Abstract

The accelerated trinomial tree (ATT) is a derivatives pricing lattice method that circumvents the restrictive time step condition inherent in standard trinomial trees and explicit finite difference methods (FDMs), in which the time step must scale with the square of the spatial step. ATTs consist of L uniform supersteps, each of which contains an inner lattice/trinomial tree with N nonuniform subtime steps. Similarly to implicit FDMs, the size of the superstep in ATTs, a function of N, is constrained primarily by accuracy demands. ATTs can price options up to N times faster than standard trinomial trees (explicit FDMs). ATTs can be interpreted as using risk-neutral extended probabilities: extended in the sense that values can lie outside the range [0, 1] on the substep scale but aggregate to probabilities within the range [0,1] on the superstep scale.

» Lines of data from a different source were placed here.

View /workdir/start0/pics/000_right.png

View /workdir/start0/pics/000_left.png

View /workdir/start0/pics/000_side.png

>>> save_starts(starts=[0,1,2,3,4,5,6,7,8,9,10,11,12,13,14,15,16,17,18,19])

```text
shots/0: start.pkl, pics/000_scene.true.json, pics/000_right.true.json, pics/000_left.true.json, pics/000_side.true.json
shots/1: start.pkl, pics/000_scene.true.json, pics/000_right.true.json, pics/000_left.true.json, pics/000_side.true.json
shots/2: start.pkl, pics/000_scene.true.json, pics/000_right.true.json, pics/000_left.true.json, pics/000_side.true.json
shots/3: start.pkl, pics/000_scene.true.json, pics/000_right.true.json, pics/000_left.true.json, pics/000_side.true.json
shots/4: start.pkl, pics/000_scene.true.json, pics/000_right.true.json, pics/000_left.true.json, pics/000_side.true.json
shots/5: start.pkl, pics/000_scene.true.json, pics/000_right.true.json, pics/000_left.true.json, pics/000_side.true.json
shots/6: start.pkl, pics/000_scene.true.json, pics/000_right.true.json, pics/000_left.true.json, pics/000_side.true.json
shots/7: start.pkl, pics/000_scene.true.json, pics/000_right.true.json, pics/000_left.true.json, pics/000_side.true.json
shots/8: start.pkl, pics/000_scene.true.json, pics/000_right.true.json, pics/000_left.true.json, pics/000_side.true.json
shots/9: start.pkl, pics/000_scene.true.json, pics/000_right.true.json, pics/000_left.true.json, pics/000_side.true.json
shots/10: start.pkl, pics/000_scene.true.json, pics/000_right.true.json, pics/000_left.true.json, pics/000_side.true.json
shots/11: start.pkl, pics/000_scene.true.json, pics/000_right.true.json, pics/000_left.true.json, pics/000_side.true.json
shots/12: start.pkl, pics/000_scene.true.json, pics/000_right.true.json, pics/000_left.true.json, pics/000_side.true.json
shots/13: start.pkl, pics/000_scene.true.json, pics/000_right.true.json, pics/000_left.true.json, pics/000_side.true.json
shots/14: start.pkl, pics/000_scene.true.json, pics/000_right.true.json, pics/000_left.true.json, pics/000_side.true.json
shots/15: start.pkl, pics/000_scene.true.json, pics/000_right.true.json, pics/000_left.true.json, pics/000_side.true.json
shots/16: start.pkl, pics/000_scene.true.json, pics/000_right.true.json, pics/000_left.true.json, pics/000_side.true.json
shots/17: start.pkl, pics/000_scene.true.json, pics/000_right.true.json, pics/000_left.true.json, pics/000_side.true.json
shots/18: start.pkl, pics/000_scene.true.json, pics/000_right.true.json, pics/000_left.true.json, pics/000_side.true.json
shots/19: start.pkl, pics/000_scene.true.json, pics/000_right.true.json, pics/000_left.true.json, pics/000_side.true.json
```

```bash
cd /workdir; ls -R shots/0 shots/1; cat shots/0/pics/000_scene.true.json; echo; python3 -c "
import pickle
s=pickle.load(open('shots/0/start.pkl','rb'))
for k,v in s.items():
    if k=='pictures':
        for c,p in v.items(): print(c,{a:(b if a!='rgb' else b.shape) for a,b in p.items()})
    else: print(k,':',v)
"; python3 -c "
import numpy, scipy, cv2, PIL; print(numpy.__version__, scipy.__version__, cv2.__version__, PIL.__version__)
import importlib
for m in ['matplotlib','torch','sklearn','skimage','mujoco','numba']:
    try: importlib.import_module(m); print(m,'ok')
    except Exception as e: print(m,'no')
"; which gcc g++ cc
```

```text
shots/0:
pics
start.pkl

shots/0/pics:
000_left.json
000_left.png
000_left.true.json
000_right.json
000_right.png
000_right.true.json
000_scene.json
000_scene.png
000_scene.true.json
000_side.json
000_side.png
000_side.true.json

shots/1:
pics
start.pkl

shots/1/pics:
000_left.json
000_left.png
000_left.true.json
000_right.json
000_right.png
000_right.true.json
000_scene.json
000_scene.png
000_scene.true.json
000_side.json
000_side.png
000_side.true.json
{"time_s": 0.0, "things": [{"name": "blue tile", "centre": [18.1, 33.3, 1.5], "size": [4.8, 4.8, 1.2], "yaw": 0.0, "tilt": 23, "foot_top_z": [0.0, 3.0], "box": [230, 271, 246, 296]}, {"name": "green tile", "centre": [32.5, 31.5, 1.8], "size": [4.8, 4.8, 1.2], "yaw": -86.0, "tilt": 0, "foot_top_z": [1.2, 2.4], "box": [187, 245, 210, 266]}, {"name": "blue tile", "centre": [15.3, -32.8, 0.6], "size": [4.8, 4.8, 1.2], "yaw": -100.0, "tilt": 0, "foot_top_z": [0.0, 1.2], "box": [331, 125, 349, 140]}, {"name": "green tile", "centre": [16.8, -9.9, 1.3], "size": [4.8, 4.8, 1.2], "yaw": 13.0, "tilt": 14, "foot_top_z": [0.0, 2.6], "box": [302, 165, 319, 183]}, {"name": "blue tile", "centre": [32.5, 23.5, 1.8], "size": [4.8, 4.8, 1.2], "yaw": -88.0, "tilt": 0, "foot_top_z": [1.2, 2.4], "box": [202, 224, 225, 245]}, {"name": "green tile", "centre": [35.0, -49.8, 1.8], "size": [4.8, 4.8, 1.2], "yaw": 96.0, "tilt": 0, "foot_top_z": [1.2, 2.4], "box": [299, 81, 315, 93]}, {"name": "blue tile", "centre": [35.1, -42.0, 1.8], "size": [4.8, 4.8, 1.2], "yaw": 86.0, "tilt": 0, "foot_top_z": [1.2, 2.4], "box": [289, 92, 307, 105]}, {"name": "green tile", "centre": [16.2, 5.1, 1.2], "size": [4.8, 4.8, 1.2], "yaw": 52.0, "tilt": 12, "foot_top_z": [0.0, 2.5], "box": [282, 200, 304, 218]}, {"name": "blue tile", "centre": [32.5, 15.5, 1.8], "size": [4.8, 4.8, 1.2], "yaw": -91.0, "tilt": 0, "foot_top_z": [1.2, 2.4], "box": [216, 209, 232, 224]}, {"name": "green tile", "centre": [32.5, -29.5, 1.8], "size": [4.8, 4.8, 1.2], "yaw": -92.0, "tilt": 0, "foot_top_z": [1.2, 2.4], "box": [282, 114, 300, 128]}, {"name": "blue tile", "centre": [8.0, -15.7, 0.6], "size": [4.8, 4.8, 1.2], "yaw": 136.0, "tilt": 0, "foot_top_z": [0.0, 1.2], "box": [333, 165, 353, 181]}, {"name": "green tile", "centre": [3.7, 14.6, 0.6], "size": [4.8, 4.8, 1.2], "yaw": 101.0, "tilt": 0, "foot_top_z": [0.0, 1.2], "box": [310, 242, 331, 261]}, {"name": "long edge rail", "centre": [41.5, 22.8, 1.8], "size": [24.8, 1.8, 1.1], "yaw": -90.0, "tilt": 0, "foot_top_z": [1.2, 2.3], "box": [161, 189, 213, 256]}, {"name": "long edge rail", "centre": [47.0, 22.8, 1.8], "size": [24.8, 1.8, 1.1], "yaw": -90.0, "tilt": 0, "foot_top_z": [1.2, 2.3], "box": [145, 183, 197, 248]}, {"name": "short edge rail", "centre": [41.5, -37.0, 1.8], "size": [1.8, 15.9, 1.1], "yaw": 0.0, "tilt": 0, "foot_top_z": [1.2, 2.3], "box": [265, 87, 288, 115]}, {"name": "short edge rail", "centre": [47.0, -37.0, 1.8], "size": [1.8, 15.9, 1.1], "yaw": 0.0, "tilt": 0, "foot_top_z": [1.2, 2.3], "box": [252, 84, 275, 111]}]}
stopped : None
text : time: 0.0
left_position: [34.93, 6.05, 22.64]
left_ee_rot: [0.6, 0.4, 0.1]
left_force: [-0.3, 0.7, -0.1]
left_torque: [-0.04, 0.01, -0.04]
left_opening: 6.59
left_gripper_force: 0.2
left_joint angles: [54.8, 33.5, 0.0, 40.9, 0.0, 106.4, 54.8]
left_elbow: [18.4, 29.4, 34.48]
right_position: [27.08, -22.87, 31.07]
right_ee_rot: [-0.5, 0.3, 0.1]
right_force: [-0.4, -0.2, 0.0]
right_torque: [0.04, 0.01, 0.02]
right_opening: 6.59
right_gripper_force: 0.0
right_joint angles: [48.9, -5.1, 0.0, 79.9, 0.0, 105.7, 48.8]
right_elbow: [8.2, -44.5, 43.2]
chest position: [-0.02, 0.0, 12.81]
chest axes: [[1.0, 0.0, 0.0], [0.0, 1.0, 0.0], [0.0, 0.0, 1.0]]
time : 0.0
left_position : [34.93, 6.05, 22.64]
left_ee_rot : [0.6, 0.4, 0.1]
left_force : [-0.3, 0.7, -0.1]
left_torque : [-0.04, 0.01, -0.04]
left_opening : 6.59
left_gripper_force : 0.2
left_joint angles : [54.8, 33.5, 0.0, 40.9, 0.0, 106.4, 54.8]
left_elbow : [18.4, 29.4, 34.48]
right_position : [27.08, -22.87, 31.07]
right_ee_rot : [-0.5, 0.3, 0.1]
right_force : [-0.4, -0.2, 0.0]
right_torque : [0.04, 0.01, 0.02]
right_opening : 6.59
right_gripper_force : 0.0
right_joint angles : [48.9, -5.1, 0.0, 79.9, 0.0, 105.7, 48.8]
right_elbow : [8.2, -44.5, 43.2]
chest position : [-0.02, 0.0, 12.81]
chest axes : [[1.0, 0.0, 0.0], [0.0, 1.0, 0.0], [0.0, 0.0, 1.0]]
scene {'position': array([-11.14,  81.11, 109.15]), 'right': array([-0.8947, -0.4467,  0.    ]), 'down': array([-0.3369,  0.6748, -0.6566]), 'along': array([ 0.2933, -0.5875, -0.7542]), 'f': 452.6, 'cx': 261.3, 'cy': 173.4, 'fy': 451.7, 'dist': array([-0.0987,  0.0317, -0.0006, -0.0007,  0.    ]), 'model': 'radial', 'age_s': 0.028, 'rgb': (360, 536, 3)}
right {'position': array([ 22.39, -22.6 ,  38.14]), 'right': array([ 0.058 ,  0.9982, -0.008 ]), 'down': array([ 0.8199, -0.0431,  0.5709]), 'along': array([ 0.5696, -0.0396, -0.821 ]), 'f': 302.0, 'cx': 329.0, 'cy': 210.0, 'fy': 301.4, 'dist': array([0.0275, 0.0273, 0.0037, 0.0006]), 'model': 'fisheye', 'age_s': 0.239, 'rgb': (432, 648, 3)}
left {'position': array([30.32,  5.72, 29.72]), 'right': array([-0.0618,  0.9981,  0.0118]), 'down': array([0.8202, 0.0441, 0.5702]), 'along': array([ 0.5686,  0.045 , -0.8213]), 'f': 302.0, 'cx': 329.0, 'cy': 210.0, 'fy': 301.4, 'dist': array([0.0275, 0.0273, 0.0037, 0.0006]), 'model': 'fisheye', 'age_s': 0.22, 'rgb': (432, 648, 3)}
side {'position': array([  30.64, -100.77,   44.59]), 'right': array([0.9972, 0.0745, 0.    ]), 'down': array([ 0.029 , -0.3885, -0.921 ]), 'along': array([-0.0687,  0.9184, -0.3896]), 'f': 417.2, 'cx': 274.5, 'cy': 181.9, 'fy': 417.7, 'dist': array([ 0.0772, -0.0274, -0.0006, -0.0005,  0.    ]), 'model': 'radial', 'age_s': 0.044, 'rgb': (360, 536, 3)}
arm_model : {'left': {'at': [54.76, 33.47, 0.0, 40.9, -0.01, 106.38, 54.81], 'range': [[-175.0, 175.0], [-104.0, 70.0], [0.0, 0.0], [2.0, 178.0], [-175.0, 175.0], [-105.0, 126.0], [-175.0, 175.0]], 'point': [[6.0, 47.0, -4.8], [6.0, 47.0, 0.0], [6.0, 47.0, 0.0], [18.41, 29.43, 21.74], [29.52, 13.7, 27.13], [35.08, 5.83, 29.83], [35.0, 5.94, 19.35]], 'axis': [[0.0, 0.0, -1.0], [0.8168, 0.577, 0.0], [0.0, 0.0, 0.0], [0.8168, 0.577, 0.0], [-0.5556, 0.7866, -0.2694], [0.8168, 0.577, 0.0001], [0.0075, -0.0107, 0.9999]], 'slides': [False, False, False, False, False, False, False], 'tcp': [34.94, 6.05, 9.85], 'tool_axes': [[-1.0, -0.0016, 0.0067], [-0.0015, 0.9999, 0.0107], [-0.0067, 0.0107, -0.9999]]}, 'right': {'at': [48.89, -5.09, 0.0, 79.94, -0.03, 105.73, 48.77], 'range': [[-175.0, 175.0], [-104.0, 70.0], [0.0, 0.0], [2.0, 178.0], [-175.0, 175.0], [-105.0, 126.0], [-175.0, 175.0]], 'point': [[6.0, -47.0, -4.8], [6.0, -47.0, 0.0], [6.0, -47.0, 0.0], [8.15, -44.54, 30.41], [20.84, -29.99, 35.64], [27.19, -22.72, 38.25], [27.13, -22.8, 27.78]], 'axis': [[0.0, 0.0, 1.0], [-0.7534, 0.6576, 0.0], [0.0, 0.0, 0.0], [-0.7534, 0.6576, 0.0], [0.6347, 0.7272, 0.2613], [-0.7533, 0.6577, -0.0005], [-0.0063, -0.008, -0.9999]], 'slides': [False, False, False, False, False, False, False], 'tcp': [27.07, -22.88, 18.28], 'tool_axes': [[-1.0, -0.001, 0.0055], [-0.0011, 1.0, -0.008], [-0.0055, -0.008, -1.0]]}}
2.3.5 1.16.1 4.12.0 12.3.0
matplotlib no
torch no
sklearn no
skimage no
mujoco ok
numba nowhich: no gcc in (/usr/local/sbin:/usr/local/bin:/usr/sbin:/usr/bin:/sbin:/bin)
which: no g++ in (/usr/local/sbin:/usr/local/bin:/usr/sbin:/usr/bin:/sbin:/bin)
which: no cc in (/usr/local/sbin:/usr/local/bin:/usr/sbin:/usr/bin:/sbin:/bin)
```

Hence, it is only strictly at the end of each superstep that a practically meaningful solution may be extracted from the tree. We demonstrate that ATTs with L supersteps are more efficient or have comparable efficiency to competing implicit methods that use L time steps in pricing Black–Scholes American put options and two-dimensional American basket options. Crucially, this performance is achieved using an algorithm that requires only a modest modification of a standard trinomial tree. This is in contrast to implicit FDMs, which may be relatively complex in their implementation. We also extend ATTs to the pricing of American options under the Heston model and the Bates model in order to demonstrate the general applicability of the approach.